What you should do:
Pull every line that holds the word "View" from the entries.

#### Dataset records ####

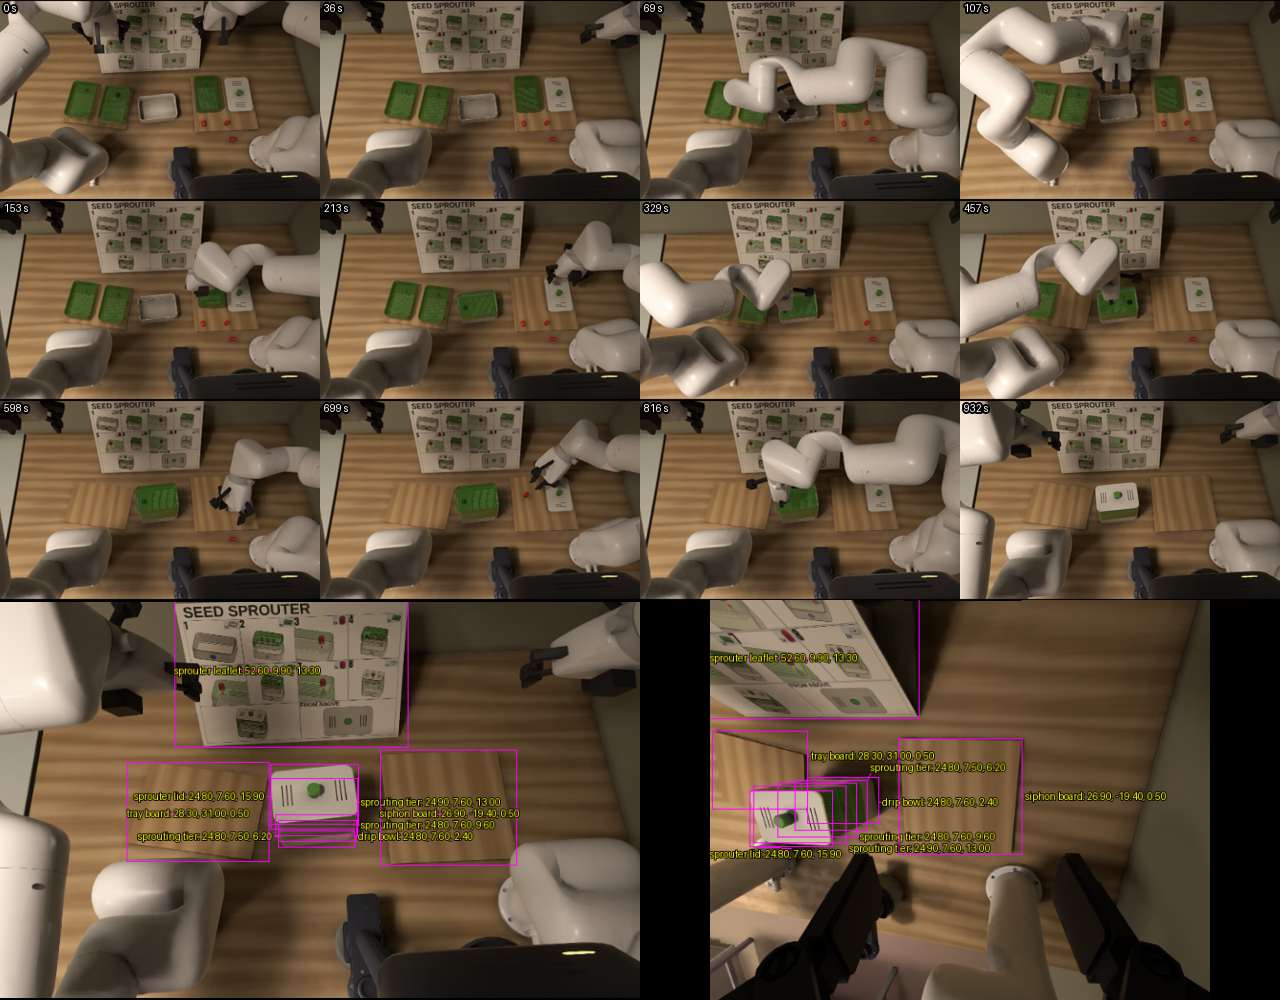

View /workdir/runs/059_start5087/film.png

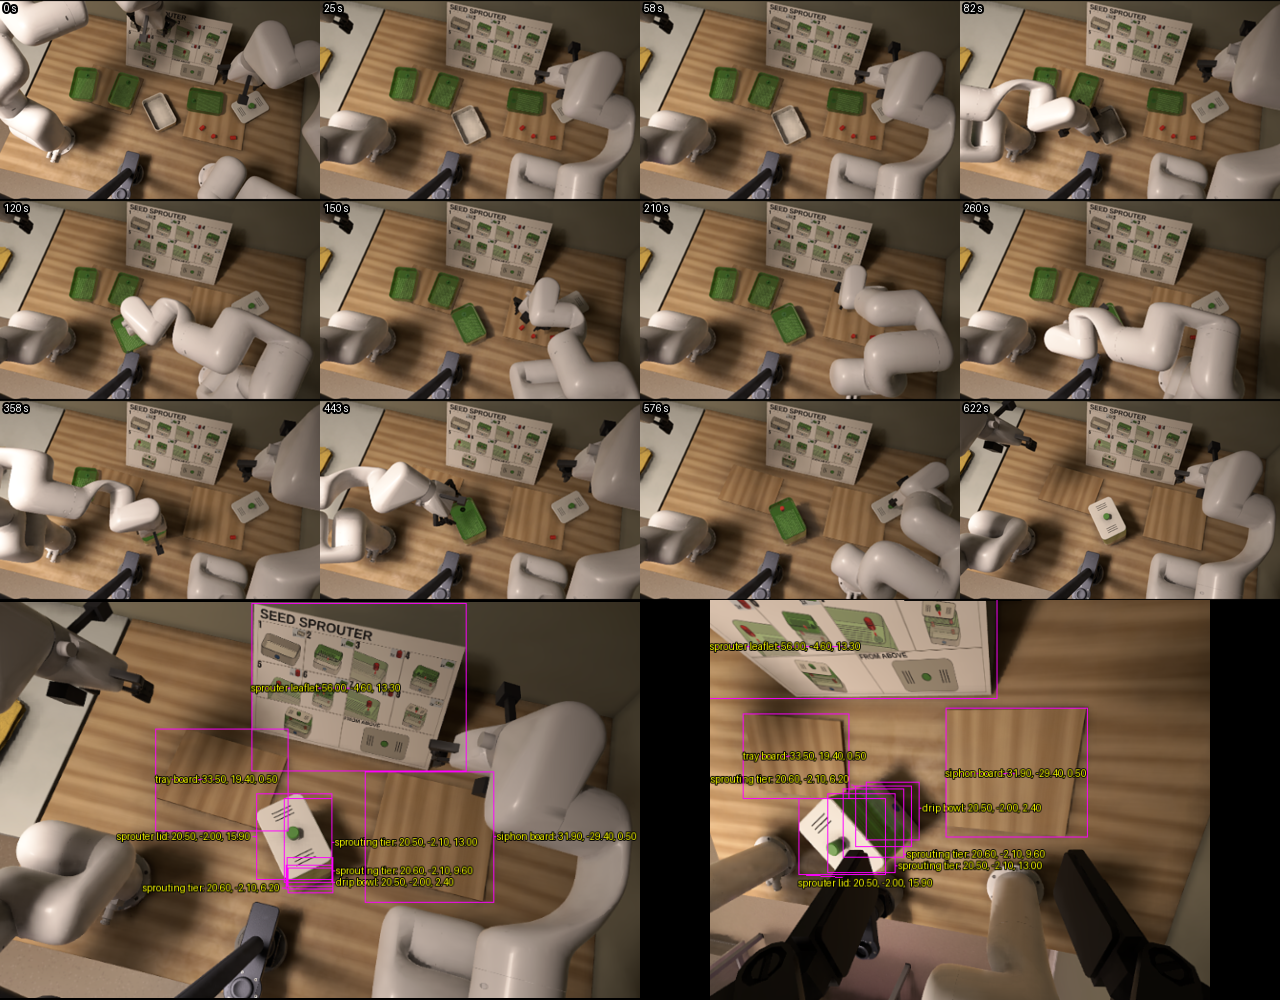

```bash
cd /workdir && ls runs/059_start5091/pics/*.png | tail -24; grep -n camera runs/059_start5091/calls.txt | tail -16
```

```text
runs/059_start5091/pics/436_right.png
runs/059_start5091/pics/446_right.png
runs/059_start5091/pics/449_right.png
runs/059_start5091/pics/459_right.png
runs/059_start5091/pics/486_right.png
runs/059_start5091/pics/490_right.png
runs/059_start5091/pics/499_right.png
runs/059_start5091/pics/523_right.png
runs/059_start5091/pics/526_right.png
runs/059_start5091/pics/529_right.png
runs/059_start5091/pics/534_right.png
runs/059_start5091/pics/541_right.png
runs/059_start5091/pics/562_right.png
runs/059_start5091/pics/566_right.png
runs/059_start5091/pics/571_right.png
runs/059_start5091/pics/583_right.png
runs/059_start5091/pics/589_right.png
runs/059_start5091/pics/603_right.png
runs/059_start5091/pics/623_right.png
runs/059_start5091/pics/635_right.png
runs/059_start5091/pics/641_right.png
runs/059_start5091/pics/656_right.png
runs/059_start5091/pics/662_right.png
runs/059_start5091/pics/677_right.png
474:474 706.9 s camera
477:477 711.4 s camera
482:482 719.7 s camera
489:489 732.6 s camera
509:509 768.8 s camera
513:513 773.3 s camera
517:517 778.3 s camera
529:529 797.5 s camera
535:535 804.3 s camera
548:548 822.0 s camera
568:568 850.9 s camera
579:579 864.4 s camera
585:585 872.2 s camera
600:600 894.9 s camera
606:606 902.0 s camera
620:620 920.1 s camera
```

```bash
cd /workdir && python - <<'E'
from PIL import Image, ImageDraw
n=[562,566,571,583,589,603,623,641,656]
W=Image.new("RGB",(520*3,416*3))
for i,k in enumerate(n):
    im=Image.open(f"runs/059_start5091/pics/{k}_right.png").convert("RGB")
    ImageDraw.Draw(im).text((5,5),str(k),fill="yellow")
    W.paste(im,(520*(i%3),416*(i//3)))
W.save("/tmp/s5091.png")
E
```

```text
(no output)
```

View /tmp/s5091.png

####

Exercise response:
View /workdir/runs/059_start5087/film.png
View /tmp/s5091.png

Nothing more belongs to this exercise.